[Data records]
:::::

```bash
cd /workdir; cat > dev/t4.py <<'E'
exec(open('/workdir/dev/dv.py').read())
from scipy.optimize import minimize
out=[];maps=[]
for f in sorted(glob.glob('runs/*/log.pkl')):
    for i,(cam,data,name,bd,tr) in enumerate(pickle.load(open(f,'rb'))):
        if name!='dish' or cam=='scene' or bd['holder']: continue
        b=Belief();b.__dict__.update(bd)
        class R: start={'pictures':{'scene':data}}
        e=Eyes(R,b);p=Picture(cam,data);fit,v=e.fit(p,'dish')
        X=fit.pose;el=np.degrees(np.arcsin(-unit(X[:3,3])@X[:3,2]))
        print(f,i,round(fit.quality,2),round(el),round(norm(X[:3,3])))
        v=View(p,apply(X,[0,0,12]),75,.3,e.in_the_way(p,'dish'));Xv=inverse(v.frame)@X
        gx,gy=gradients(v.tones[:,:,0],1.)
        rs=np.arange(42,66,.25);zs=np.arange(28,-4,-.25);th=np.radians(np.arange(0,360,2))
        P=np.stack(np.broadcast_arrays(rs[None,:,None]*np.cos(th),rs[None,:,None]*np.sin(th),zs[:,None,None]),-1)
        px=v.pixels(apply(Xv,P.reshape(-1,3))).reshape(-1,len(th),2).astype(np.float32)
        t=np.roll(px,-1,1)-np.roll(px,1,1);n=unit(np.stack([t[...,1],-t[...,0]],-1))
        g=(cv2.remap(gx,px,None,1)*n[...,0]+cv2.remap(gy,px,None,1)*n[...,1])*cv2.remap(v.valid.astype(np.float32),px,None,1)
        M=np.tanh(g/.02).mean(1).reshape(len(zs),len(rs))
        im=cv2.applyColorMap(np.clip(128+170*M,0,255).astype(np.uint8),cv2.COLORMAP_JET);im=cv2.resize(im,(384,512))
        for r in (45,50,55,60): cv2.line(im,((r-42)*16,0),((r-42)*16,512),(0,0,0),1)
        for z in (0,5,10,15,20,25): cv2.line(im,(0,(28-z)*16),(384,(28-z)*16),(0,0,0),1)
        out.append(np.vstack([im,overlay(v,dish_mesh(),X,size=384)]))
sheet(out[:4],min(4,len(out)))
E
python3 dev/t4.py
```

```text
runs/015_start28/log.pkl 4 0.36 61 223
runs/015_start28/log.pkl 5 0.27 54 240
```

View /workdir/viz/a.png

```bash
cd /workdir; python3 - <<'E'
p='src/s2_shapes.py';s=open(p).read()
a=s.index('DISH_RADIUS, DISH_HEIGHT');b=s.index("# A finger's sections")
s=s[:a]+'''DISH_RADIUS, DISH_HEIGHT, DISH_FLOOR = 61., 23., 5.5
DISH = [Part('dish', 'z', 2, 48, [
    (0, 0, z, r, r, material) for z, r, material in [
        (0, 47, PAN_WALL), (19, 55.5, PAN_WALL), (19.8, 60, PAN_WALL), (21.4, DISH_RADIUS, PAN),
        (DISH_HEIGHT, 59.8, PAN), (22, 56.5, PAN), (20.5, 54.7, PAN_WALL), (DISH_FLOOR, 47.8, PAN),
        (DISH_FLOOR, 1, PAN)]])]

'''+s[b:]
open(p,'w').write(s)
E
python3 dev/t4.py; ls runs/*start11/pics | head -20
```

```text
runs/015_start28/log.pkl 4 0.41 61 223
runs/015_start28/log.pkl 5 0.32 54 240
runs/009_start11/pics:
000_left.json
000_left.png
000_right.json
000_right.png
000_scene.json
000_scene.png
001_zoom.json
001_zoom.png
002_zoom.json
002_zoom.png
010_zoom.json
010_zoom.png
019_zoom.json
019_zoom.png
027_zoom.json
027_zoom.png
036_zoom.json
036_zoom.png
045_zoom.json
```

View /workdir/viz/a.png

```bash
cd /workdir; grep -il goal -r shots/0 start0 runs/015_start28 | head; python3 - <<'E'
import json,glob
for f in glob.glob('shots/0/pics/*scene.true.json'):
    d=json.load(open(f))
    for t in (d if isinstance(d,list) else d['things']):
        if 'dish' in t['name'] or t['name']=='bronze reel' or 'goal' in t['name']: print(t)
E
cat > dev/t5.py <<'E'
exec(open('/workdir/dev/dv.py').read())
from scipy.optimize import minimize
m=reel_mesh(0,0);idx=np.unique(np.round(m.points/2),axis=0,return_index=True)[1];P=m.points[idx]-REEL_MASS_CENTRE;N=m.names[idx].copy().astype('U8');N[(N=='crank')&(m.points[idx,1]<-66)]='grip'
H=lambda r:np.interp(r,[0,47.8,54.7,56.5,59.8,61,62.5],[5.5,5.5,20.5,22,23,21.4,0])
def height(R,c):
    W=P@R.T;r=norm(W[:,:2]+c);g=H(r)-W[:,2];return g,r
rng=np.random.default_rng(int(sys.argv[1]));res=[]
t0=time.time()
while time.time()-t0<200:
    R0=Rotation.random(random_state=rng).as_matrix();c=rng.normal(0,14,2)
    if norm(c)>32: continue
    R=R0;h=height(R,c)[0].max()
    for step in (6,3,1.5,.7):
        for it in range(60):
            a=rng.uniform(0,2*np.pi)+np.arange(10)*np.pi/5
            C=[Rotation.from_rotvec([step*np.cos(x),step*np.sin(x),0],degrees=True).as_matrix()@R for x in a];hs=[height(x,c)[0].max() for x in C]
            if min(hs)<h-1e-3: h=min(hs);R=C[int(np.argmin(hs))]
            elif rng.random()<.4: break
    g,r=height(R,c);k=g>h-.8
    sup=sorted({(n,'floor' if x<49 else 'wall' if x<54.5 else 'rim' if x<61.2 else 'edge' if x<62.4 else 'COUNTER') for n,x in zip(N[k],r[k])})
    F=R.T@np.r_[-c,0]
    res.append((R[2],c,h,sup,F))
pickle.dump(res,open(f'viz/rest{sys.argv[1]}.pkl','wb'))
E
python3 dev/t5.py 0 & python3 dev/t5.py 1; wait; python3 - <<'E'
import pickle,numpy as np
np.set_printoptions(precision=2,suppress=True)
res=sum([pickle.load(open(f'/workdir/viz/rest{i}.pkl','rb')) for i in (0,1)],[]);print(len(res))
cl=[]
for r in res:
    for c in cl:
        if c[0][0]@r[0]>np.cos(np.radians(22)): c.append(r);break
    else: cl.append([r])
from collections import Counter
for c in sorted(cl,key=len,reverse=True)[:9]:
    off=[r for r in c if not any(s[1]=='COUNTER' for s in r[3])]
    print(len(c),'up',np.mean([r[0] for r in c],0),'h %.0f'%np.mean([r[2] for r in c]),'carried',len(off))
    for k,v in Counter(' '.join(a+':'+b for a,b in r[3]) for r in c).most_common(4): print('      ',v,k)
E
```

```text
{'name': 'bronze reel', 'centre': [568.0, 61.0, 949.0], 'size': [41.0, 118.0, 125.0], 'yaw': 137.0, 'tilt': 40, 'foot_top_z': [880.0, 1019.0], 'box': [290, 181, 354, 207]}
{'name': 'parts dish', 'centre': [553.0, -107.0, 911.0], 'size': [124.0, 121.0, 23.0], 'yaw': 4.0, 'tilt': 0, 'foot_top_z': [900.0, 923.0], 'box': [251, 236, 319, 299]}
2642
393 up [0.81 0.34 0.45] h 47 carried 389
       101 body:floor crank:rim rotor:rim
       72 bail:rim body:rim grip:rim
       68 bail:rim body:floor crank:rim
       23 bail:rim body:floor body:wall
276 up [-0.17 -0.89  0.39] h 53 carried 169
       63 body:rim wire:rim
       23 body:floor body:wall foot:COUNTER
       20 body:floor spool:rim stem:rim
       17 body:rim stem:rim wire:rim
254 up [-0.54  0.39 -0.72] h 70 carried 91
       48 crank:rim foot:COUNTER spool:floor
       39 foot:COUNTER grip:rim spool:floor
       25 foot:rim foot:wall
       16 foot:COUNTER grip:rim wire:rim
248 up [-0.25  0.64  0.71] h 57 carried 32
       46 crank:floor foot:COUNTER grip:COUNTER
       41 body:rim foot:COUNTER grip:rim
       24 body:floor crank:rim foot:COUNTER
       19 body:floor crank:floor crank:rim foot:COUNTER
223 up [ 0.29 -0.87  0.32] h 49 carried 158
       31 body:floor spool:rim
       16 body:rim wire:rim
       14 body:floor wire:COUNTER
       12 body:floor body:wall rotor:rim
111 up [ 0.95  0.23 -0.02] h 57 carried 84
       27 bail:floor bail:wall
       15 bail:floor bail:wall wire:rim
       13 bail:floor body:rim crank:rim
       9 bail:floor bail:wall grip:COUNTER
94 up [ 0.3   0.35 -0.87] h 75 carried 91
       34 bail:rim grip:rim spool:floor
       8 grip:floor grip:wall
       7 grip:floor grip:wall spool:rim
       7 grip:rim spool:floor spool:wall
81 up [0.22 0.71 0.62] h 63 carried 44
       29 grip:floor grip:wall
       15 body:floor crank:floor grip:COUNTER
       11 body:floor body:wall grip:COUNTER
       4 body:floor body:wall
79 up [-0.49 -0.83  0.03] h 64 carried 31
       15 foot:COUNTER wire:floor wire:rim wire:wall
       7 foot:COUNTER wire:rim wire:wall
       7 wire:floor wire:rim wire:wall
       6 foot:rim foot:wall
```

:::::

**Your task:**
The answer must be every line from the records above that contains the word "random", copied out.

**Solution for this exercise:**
rng=np.random.default_rng(int(sys.argv[1]));res=[]
    R0=Rotation.random(random_state=rng).as_matrix();c=rng.normal(0,14,2)
            elif rng.random()<.4: break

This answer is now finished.